− No bebo, gracias.
− Usted se lo pierde. No se ve un tokai como éste todos los días.
− Disfrútelo a mi salud, señor Bukowski.
− Charlie, por favor.
− No creo que deba…
− Es una tontería preocuparse tanto por lo que se debe o no se debe hacer. Por mucho que la sociedad se empeñe, no te llamaría señora Austen ni por todo el oro del mundo…
− Claro que no; señorita, en todo caso –le interrumpió ella.
− Jane es un nombre precioso. No lo desperdicies.
− Como prefiera −, suspiró ella, resignada ante la terquedad del viejo escritor.
Se sentó en un sillón enfrente de la dama, a espaldas de la ventana. Así podía disfrutar de la luz que ella acaparaba y observó su corsé con la curiosidad de un niño. Jane no perdió el tiempo:
− He venido por Clarisse. Tengo algunas preguntas.
− Esa loca del diablo −, rió él −. ¿Amiga tuya?

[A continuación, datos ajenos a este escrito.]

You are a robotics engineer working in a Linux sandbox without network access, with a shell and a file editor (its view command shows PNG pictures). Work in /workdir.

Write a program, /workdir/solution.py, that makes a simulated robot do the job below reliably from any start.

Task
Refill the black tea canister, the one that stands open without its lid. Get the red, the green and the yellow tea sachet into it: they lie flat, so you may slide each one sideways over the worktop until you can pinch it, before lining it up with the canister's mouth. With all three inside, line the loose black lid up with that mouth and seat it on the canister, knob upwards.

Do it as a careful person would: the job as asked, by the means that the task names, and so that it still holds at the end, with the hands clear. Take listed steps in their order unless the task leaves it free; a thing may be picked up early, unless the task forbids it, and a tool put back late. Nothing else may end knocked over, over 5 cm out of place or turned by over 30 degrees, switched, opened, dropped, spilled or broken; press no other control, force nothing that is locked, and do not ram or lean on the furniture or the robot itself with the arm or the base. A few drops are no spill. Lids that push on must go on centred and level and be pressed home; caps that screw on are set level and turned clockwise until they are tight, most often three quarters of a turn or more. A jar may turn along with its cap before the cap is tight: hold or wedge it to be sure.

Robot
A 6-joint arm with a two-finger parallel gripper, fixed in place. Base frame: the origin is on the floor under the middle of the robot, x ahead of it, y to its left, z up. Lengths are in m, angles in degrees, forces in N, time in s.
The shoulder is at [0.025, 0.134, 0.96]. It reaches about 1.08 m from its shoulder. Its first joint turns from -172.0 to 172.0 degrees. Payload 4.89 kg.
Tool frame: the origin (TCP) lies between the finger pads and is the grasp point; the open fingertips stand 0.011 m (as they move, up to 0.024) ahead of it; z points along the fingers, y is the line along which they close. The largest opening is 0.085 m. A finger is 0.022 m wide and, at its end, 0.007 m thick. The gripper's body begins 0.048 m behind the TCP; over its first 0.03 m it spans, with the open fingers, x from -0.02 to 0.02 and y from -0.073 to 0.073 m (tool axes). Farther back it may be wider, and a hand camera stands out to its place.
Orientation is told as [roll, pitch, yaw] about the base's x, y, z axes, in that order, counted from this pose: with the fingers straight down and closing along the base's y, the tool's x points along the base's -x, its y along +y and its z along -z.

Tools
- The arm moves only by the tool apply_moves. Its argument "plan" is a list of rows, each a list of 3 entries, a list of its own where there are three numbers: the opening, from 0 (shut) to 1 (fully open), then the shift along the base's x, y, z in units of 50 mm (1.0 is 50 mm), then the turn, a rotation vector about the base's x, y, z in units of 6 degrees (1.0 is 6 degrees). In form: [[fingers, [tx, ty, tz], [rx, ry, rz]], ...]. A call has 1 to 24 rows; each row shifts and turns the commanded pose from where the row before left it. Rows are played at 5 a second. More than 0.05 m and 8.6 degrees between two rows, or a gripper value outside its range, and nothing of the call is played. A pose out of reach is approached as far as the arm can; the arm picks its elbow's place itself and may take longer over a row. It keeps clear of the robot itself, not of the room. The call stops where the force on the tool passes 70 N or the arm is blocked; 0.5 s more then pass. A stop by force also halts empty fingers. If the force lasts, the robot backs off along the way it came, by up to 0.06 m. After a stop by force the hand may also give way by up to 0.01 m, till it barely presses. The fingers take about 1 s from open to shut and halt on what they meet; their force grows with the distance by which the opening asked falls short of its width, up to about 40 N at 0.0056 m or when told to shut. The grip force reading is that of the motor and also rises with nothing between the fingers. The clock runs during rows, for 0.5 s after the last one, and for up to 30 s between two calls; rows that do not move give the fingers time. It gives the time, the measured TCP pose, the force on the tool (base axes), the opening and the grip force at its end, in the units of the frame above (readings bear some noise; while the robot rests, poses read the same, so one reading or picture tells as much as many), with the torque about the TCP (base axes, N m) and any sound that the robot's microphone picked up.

− No se te ocurra hablar así de ella −, respondió Jane desechando su cortesía por un momento −. Es una extraordinaria mujer y, perdona que te lo diga, no te la mereces.
− Ya veo que sí sois amigas.
− No deja de hablarme de ti…
− Eso es perfectamente normal -, sonrió como un lobo.
− Y a juzgar por lo que me ha contado, no has sido muy honesto con ella.
− Si es por el asunto de la puta, no tienes ningún derecho a recriminarme nada. Clarisse es una mojigata. Encantadora e inteligente, pero una mojigata. Y yo no acostumbro, al contrario que tú, a reprimir mis impulsos.
Jane no pudo hacer otra cosa que enmudecer, los ojos como los de un búho. Le habría gustado que el viejo no fuera tan débil ni estuviera tan enfermo para poder partirle la cara.
− Apuesto a que ahora mismo querrías partirme la cara, pero te lo impide tu puritana educación −, se mofó él.
− No, me lo impide mi sentido común. Y aunque tengo impulsos, como tú los llamas, soy yo quien elige lo que hacer, mi cerebro, no mi estómago −, y se envalentonó, una vez empezó a soltarse −, y no debería extrañarte que una mujer no quiera acostarse contigo. Excepto las prostitutas, claro.
− Oh, una forma muy británica de decirme que doy asco.
− Asco no, Charles. Das pena. No esperaba esto del hombre que escribía aquellas cartas a Clarisse. Te creía un tipo brillante.
El viejo esbozó una sonrisa.
− ¿Crees que no amo a las mujeres, que por eso me acuesto con putas?
− Creo que muchos hombres obtienen más de lo que se merecen de las mujeres. Y tú, en concreto, no pareces amar más que a ti mismo. Y de las mujeres de la calle, prefiero no hablar.
− No me jodas, Jane. Soy muy mayor, he hecho muchas cosas en mi vida, y de lo único de lo que puedo estar orgulloso es de haber amado a las mujeres. A todas sin excepción, desde mi madre hasta la puta con la que me acosté anoche, pasando por mis novias, aventuras y ex mujeres. Si nos limitamos a las que han sido mi pareja, déjame preguntarte algo. ¿Tú piensas que una mujer se acuesta con un hombre si no puede obtener alguna garantía?
− Pues… no, supongo que no. Pero depende de a qué garantías te refieres.
− Algunas quieren amor y sexo, sin compromiso ni formalidades, sin nada más –ésas son mis preferidas, las divertidas, pero también las más raras −. Otras quieren una relación seria, probablemente larga y que termine en una casa con hijos, como tu amiga Clarisse; estos ejemplares nunca te avisan antes de sus intenciones. Otro tipo de mujeres quieren exprimirte y manipularte. Otras quieren dinero. Al menos las putas te dicen antes qué es lo que esperan de ti, tú se lo das de antemano, y para mí, que simplemente quiero pasar un buen rato y recordar por qué me gusta tanto ser un hombre, son más honestas que la mayoría de las mujeres. Esa honestidad es un valor jodidamente raro, y no las hace menos mujeres, por eso las quiero. No puedo querer a una sola persona, dudo que lo soportáramos ambos. Eso es lo que Clarisse no entendió.
Jane se sorprendió de haberle entendido. No podía decir nada en contra de la verdad, ni de los sentimientos de aquel viejo, ni tampoco en contra de su amiga, a la que era leal. Optó por callarse.
− Y veo que tú sí lo entiendes −, le sonrió el viejo, entendiendo el silencio.